Esta es una sociedad que en muy escasas oportunidades ha condenado a los que han depredado las propiedades del Estado.
Durante la tiranía de Trujillo, una parte de esa misma sociedad que lo adulaba, le metió entre ceja y ceja que era dueño y señor de este país, inclusive de sus ciudadanos, al extremo que asesinaba sin ningún miramiento.
Esa condición de tirano lo llevó a crear un emporio agrícola e industrial, quizá el más grande de Centroamérica y el Caribe, compuesto por los ingenios azucareros y las industrias, que antes de ser desmembradas, se agrupaban en el Consejo Estatal del Azúcar (CEA) y la Corporación de Empresas Estatales (Corde), así como todo el sistema eléctrico.

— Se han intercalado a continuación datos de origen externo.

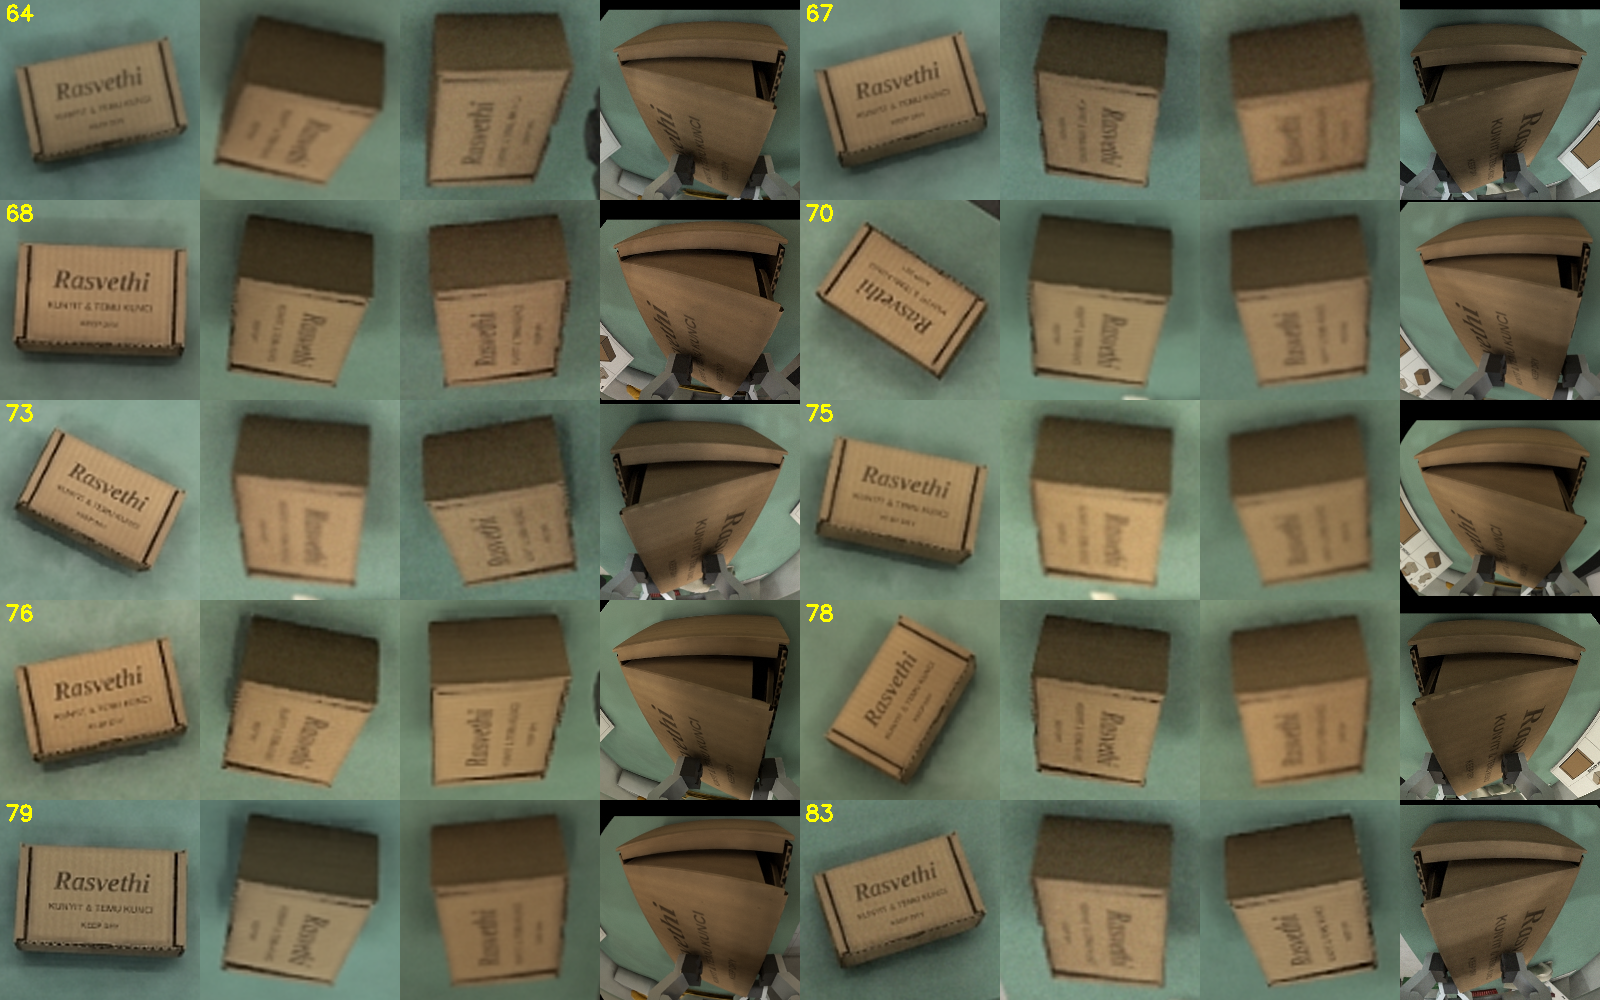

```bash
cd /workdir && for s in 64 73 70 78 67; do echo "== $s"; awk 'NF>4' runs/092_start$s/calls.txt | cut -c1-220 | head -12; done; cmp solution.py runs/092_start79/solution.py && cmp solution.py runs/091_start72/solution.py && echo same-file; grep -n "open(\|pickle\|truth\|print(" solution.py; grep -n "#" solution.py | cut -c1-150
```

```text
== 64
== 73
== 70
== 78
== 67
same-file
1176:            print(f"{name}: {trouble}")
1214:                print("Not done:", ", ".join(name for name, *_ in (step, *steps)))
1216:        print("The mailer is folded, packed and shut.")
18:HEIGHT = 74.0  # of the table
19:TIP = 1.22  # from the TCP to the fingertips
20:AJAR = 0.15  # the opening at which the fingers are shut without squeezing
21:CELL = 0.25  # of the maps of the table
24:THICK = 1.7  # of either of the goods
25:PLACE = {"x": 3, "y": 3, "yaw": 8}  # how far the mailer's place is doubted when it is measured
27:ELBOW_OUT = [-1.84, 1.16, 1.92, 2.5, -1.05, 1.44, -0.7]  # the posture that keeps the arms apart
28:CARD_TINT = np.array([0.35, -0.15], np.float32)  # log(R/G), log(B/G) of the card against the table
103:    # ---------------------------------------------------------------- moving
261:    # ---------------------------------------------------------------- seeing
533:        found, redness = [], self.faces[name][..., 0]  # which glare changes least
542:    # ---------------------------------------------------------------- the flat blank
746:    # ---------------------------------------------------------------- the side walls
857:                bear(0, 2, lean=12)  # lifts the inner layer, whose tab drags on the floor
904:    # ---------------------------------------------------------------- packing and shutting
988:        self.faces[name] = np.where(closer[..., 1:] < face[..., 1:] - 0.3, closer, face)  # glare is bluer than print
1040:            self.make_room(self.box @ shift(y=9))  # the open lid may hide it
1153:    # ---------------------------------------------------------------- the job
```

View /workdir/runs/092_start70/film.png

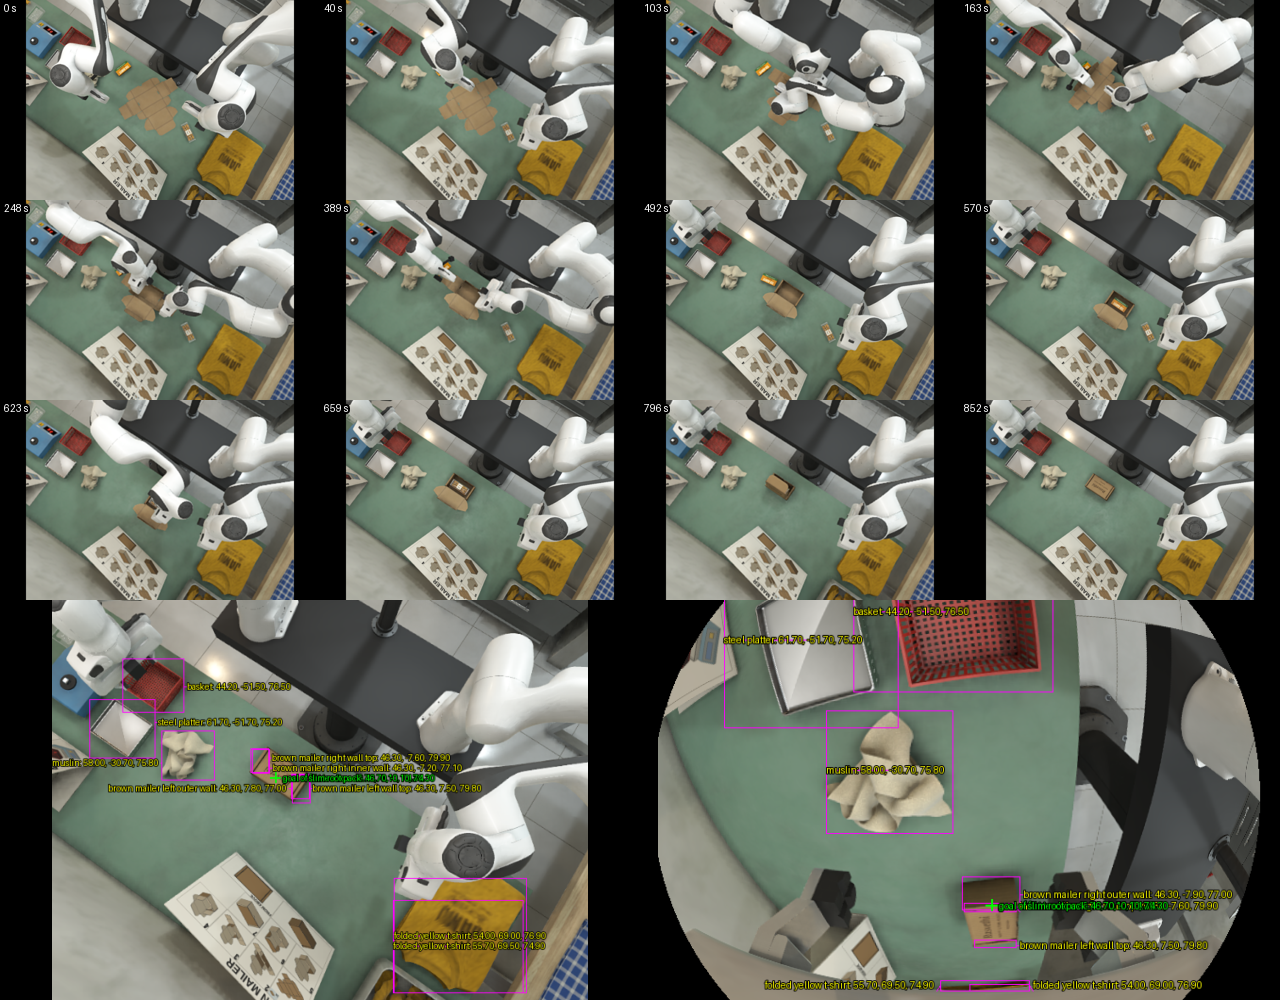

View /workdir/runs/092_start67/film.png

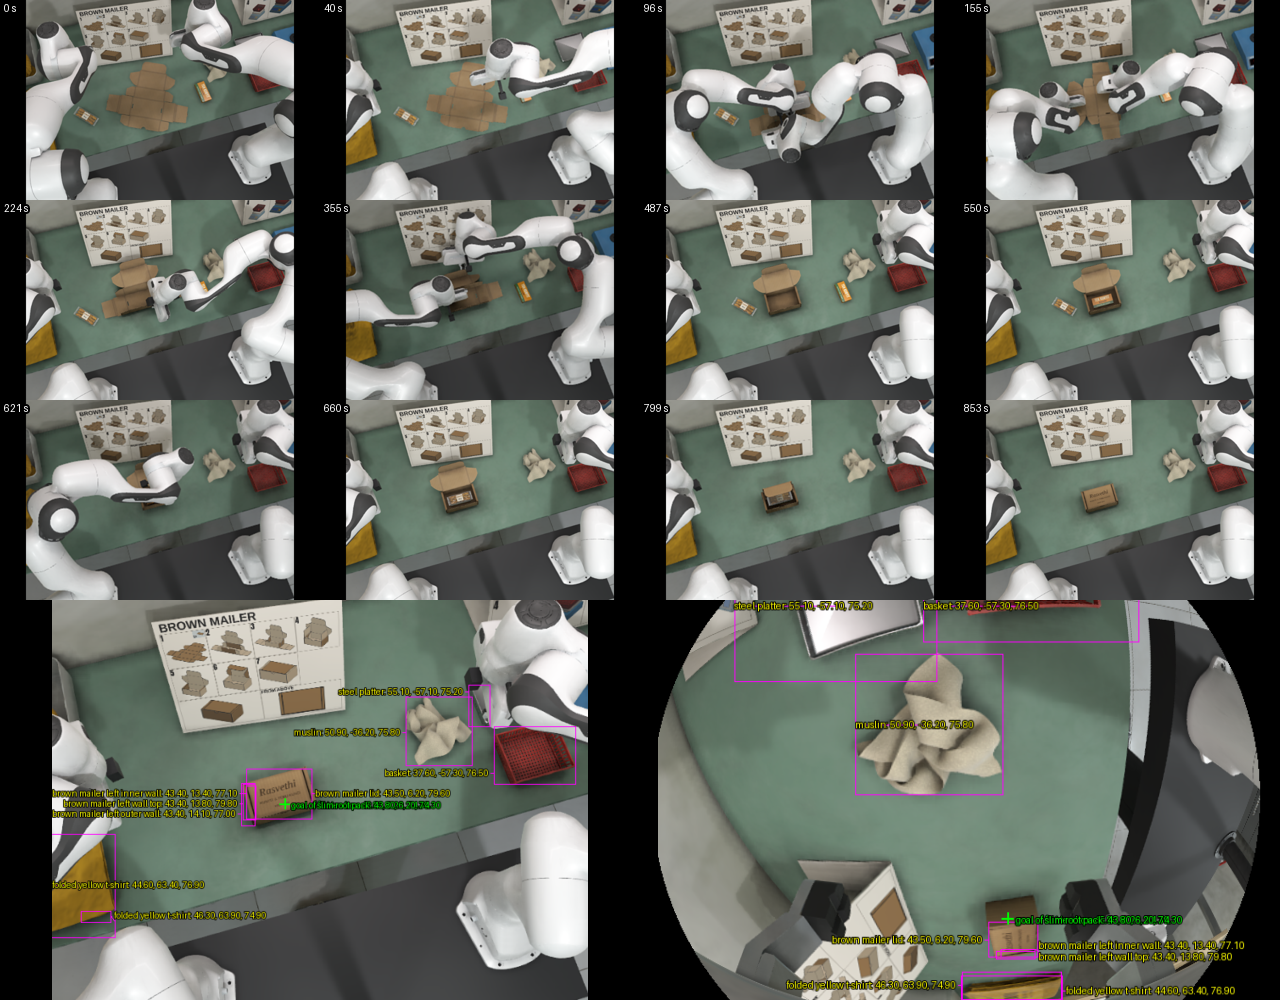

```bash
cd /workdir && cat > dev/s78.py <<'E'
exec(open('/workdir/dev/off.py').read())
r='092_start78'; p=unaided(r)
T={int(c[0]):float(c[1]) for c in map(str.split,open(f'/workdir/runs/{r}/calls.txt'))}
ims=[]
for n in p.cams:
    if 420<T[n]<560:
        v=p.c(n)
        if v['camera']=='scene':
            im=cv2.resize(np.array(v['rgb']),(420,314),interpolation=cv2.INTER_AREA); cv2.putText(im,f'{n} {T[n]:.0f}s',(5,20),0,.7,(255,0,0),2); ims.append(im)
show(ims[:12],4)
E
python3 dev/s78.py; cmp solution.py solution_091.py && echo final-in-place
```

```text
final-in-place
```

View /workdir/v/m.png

De esa gran diversidad de industrias, donde se fabricaba desde azúcar, ametralladoras, revólveres, zapatos, vidrio, papel, cemento, hasta alambres de púa, hoy no queda nada.
Cada gobierno que ha pasado desde entonces ha hecho fiesta con esas riquezas.
El desorden ha sido de tal magnitud que todos se creen con autoridad para tomar posesión hasta de un metro de tierra del Estado, bajo el supuesto de que “no es de nadie”.
Es por eso que no extraña que terrenos donde se han levantado canchas, estadios y otras edificaciones deportivas hayan sido asaltadas sin que nadie haya sido sometido ni detenido ni por un segundo.
Lo que no se dice es que la mayoría de esos robos descarados a propiedades del Estado lo realizan dirigentes políticos, casi siempre, los que detentan el poder, por lo que se sienten intocables.
Y tienen razón, porque, ¿quién ha sido condenado o expulsado de los terrenos? Nadie, absolutamente nadie, y como van las cosas, nada parece que variará, mientras siga este estado de cosas, en que las mismas comunidades afectadas son incapaces de reclamar sus derechos.
El ejemplo más actual se vive desde hace unos años en Santiago, donde nadie, absolutamente nadie, protesta por el despojo del complejo La Barranquita.